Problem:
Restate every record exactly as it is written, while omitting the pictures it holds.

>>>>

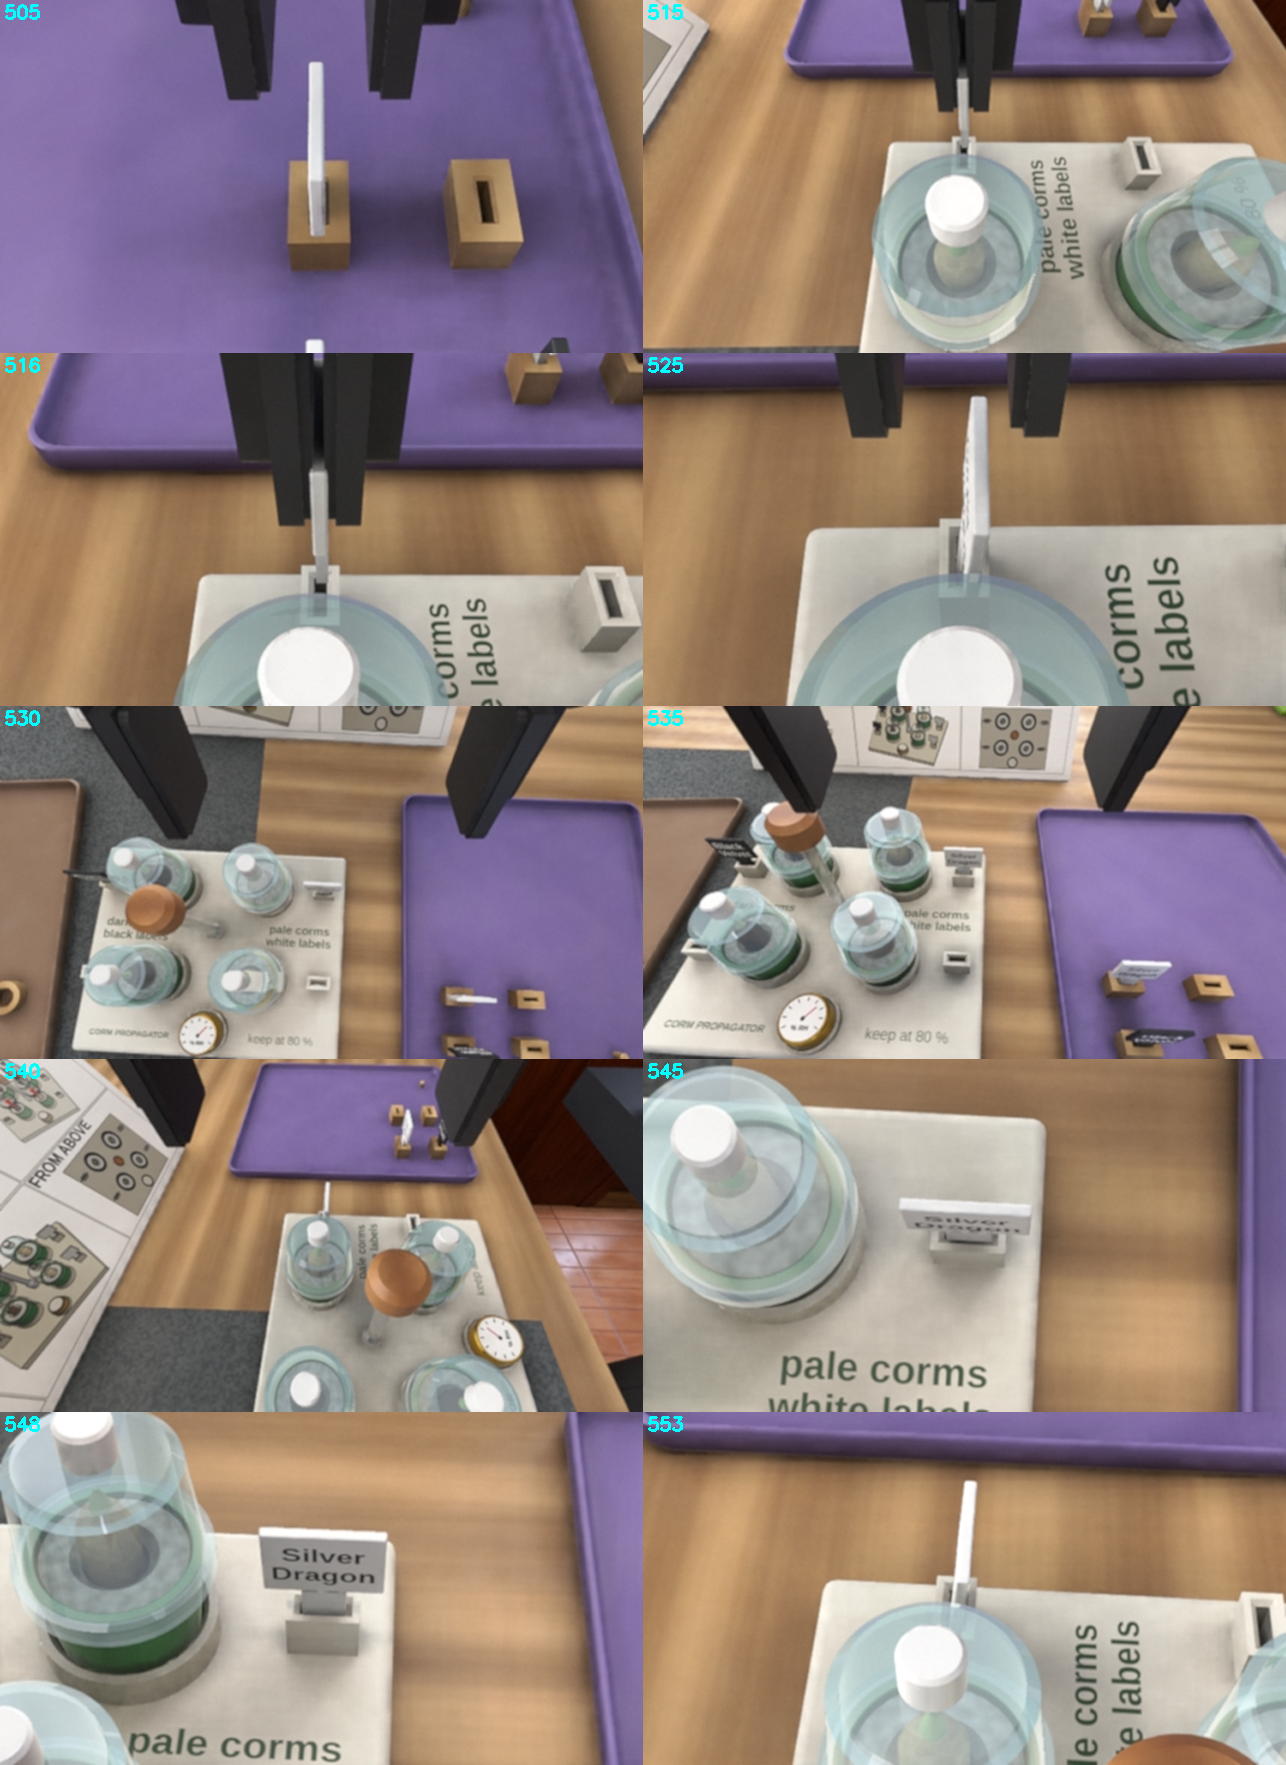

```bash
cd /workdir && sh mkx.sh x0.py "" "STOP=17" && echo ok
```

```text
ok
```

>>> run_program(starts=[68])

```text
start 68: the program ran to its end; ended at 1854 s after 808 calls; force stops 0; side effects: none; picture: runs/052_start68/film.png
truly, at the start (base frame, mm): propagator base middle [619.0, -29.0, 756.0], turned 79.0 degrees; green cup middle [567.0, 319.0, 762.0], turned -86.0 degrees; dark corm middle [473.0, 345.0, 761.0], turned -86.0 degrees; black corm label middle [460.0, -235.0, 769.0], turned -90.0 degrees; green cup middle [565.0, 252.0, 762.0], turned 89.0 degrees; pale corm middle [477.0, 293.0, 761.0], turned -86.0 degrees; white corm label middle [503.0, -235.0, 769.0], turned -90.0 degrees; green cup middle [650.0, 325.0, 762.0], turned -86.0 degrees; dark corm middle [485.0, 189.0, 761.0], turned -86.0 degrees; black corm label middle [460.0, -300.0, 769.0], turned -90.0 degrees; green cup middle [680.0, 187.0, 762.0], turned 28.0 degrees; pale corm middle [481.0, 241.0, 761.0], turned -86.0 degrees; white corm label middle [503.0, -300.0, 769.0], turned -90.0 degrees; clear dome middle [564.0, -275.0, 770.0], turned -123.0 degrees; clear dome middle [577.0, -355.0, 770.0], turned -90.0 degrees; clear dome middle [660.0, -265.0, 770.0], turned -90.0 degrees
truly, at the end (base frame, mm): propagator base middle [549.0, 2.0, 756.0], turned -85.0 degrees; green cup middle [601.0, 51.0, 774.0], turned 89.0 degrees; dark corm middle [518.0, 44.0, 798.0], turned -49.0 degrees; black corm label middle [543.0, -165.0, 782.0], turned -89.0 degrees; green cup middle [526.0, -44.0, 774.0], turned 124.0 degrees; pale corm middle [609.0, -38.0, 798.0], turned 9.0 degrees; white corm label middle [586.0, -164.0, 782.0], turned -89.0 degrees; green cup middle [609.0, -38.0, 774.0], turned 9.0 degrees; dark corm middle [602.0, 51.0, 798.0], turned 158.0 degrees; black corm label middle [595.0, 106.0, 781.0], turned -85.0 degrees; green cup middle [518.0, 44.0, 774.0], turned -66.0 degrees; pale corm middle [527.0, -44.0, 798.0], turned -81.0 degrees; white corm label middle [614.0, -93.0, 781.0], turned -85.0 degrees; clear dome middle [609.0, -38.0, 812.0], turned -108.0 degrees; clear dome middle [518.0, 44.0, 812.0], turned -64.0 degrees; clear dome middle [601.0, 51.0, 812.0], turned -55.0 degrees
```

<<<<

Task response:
```bash
cd /workdir && sh mkx.sh x0.py "" "STOP=17" && echo ok
```

```text
ok
```

>>> run_program(starts=[68])

```text
start 68: the program ran to its end; ended at 1854 s after 808 calls; force stops 0; side effects: none; picture: runs/052_start68/film.png
truly, at the start (base frame, mm): propagator base middle [619.0, -29.0, 756.0], turned 79.0 degrees; green cup middle [567.0, 319.0, 762.0], turned -86.0 degrees; dark corm middle [473.0, 345.0, 761.0], turned -86.0 degrees; black corm label middle [460.0, -235.0, 769.0], turned -90.0 degrees; green cup middle [565.0, 252.0, 762.0], turned 89.0 degrees; pale corm middle [477.0, 293.0, 761.0], turned -86.0 degrees; white corm label middle [503.0, -235.0, 769.0], turned -90.0 degrees; green cup middle [650.0, 325.0, 762.0], turned -86.0 degrees; dark corm middle [485.0, 189.0, 761.0], turned -86.0 degrees; black corm label middle [460.0, -300.0, 769.0], turned -90.0 degrees; green cup middle [680.0, 187.0, 762.0], turned 28.0 degrees; pale corm middle [481.0, 241.0, 761.0], turned -86.0 degrees; white corm label middle [503.0, -300.0, 769.0], turned -90.0 degrees; clear dome middle [564.0, -275.0, 770.0], turned -123.0 degrees; clear dome middle [577.0, -355.0, 770.0], turned -90.0 degrees; clear dome middle [660.0, -265.0, 770.0], turned -90.0 degrees
truly, at the end (base frame, mm): propagator base middle [549.0, 2.0, 756.0], turned -85.0 degrees; green cup middle [601.0, 51.0, 774.0], turned 89.0 degrees; dark corm middle [518.0, 44.0, 798.0], turned -49.0 degrees; black corm label middle [543.0, -165.0, 782.0], turned -89.0 degrees; green cup middle [526.0, -44.0, 774.0], turned 124.0 degrees; pale corm middle [609.0, -38.0, 798.0], turned 9.0 degrees; white corm label middle [586.0, -164.0, 782.0], turned -89.0 degrees; green cup middle [609.0, -38.0, 774.0], turned 9.0 degrees; dark corm middle [602.0, 51.0, 798.0], turned 158.0 degrees; black corm label middle [595.0, 106.0, 781.0], turned -85.0 degrees; green cup middle [518.0, 44.0, 774.0], turned -66.0 degrees; pale corm middle [527.0, -44.0, 798.0], turned -81.0 degrees; white corm label middle [614.0, -93.0, 781.0], turned -85.0 degrees; clear dome middle [609.0, -38.0, 812.0], turned -108.0 degrees; clear dome middle [518.0, 44.0, 812.0], turned -64.0 degrees; clear dome middle [601.0, 51.0, 812.0], turned -55.0 degrees
```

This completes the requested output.